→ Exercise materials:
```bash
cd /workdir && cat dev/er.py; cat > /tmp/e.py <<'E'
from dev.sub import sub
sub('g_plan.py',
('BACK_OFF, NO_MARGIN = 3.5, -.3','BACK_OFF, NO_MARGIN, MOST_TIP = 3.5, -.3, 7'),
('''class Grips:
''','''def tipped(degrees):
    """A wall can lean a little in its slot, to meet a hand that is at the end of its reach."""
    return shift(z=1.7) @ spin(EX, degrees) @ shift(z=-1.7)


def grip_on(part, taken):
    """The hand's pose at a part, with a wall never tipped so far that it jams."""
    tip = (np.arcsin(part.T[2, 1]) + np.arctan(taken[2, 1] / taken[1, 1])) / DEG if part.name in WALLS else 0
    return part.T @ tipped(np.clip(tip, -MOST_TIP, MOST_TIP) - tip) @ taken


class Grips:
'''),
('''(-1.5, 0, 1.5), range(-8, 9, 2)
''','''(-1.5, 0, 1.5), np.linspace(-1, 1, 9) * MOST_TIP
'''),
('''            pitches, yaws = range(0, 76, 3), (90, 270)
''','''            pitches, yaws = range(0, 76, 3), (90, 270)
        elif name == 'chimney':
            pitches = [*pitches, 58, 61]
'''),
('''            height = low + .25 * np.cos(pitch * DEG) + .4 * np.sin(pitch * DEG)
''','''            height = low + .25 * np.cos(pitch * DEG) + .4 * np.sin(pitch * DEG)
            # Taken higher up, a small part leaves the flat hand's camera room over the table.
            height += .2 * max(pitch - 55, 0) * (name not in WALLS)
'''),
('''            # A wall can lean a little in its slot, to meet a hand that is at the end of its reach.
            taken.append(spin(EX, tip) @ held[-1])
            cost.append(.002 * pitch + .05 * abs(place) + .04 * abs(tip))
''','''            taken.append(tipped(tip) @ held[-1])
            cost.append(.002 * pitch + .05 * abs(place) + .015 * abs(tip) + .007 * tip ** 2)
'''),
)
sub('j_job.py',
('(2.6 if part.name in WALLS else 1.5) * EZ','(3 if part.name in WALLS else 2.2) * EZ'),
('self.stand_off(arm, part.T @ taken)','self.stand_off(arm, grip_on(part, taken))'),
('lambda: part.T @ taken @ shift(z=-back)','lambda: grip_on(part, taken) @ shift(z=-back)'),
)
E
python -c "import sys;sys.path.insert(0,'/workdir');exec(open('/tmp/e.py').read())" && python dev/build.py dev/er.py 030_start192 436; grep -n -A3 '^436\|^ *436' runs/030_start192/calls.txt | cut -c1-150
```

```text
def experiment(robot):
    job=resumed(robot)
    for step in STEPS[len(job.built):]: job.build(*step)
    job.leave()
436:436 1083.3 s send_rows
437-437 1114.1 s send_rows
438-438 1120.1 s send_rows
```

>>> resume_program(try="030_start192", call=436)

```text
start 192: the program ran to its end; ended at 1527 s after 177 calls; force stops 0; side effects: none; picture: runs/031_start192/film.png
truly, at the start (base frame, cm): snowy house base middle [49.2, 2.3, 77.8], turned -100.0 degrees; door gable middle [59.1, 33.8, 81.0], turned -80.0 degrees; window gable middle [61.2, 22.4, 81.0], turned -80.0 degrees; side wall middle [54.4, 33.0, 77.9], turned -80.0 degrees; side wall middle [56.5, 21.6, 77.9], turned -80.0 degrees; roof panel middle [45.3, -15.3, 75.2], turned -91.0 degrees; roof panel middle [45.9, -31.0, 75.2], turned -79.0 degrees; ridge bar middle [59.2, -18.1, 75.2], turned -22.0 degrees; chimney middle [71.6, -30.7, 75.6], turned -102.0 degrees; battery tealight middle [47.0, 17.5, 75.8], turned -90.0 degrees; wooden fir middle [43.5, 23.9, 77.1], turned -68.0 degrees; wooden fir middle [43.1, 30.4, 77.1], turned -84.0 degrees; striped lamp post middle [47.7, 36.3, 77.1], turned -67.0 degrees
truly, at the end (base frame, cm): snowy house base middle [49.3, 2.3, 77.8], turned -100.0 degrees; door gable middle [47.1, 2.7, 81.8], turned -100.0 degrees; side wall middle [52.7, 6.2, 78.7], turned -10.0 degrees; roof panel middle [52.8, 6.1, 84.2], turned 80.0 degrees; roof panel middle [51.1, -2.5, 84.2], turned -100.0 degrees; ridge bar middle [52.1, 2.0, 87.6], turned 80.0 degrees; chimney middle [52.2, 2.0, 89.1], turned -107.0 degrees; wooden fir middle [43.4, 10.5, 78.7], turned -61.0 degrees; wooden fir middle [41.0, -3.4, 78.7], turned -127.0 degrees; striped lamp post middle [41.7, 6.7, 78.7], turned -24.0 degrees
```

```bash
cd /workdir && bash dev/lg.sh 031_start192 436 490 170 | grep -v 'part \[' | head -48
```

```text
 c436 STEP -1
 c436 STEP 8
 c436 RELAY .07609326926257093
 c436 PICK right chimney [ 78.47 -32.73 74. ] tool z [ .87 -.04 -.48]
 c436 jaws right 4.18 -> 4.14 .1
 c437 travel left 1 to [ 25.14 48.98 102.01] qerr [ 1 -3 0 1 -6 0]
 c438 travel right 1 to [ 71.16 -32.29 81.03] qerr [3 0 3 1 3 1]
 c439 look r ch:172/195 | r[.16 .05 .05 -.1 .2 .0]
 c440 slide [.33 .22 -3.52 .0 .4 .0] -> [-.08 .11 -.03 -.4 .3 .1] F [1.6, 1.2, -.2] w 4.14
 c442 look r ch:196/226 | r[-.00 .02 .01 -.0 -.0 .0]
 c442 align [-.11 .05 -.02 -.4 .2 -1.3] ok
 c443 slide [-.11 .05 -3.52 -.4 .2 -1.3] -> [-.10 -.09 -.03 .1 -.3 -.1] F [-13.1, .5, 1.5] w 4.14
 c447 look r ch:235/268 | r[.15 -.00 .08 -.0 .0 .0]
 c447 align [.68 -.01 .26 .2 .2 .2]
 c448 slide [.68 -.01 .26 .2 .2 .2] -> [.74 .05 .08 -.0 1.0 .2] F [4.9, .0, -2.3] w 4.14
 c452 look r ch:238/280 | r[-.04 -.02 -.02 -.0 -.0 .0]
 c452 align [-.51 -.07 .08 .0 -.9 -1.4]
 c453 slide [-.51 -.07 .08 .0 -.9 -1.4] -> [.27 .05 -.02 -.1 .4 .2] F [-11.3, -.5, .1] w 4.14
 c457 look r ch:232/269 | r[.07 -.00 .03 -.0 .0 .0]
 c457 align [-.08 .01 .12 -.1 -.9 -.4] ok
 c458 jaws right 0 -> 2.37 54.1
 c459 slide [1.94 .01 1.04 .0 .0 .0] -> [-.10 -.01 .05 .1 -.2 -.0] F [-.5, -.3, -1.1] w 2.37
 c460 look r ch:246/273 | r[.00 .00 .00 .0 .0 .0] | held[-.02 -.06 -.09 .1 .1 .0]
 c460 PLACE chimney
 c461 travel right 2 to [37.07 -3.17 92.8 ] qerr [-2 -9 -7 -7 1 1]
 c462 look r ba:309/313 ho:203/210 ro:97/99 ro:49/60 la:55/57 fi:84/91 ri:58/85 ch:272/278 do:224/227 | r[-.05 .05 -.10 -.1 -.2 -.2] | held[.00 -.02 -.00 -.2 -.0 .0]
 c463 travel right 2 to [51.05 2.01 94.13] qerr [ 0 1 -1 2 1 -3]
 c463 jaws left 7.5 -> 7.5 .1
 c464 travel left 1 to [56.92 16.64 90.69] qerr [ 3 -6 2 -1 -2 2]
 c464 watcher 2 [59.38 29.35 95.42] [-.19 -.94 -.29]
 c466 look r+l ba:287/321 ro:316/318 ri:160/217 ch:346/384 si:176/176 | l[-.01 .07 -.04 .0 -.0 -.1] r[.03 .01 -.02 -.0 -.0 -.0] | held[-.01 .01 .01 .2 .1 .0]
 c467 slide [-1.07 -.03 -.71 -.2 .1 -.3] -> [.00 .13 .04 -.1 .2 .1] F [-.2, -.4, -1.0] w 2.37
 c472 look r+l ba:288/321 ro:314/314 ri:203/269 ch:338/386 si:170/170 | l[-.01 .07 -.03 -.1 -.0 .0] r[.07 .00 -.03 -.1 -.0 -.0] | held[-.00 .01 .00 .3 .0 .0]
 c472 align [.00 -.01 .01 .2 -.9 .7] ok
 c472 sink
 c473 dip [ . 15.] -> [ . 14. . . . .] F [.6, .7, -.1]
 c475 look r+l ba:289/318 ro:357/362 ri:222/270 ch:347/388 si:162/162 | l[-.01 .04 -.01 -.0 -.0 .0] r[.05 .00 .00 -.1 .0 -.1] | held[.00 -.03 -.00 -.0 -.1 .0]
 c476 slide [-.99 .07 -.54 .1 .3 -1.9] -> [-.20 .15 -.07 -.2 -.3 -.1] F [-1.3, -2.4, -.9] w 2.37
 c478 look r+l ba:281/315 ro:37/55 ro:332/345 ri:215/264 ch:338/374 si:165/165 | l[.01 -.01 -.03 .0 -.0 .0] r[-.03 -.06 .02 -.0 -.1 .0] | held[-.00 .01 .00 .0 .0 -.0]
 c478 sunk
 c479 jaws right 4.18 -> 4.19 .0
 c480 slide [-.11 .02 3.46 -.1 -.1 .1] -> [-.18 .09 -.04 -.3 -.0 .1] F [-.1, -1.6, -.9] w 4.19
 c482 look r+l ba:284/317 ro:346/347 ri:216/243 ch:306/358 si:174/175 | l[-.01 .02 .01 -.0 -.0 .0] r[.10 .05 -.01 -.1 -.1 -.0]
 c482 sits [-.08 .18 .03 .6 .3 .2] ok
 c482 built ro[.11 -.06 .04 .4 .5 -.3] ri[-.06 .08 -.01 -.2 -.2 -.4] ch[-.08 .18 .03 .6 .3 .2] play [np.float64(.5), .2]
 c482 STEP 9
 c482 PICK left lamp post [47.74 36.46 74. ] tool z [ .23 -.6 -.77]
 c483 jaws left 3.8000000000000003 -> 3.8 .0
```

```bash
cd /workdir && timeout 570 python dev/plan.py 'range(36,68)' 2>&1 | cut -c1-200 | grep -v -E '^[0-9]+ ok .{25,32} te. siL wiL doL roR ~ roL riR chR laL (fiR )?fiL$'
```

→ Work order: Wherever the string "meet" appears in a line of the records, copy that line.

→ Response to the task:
    """A wall can lean a little in its slot, to meet a hand that is at the end of its reach."""
('''            # A wall can lean a little in its slot, to meet a hand that is at the end of its reach.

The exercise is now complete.